Zum gewaltsamen Tod von Oury Jalloh in einer Zelle der Dessauer Polizei gab es diverse Prozesse und Gutachten – trotzdem ist das tatsächliche Geschehen unklar. Ein neues Gutachten zeigt ähnliche Ergebnisse.
Fast 17 Jahre nach dem Tod des Asylbewerbers Oury Jalloh in einer Polizeizelle in Dessau will eine Initiative mit einem weiteren Brandtest und einem Film belegen, dass Jalloh angezündet und ermordet wurde.
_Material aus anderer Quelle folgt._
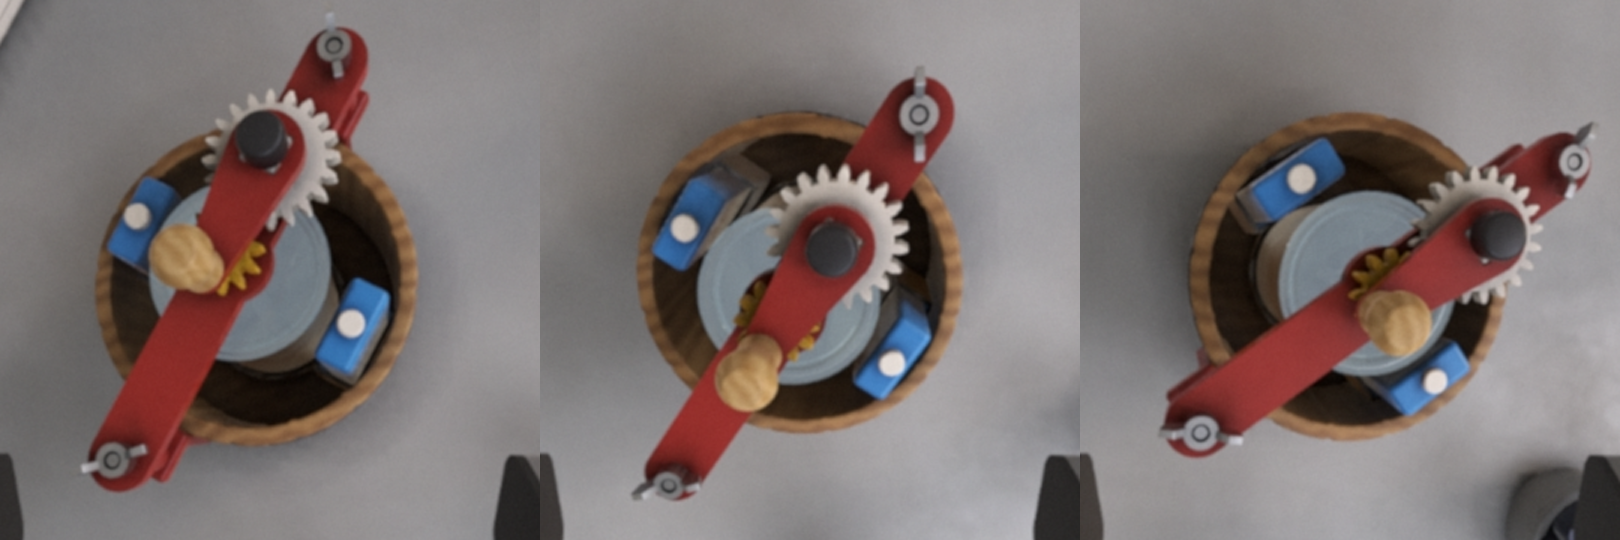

Dazu wurde die Situation in der Polizeizelle am 7. Januar 2005 von einem beauftragten britischen Brandschutz-Gutachter nachgestellt und das Feuer gefilmt, wie die Initiative am Mittwoch in einer Pressekonferenz erläuterte. Der Brandschutzexperte Iain Peck erklärte dazu, seiner Meinung nach zeigten die Ergebnisse, dass es am wahrscheinlichsten sei, dass Jalloh mit einer Flüssigkeit wie Benzin übergossen und entzündet worden sei.
Die „Initiative in Gedenken an Oury Jalloh“ wirft Polizei und Staatsanwaltschaft seit Jahren vor, die Aufklärung des Todes zu verhindern. Sie fordert neue Prozesse gegen die Polizisten. Vorbereitet werde derzeit auch eine Anzeige gegen die Staatsanwaltschaft in Sachsen-Anhalt wegen Strafvereitelung im Amt, sagte Nadine Saeed von der Initiative. „Wir sind nicht in der Lage, die Staatsanwaltschaft zu etwas zu zwingen. Wir hoffen auf die Öffentlichkeit und den öffentlichen Druck.“
Bei dem nachgestellten Brand wurde der Initiative zufolge Anfang Oktober eine Puppe aus Kunststoff und Teilen von Schweinen, die gefesselt auf einer Matratze lag, mit 2,5 Litern Benzin übergossen und angezündet. Der 30 Minuten lange Verlauf des Feuers wurde mit mehreren Kameras gefilmt und der Endzustand mit Fotos vom echten Brandort verglichen. Der Film zeigte deutlich das heftige Feuer, das in der kleinen Zelle tobte und Körper und Matratze verkohlte.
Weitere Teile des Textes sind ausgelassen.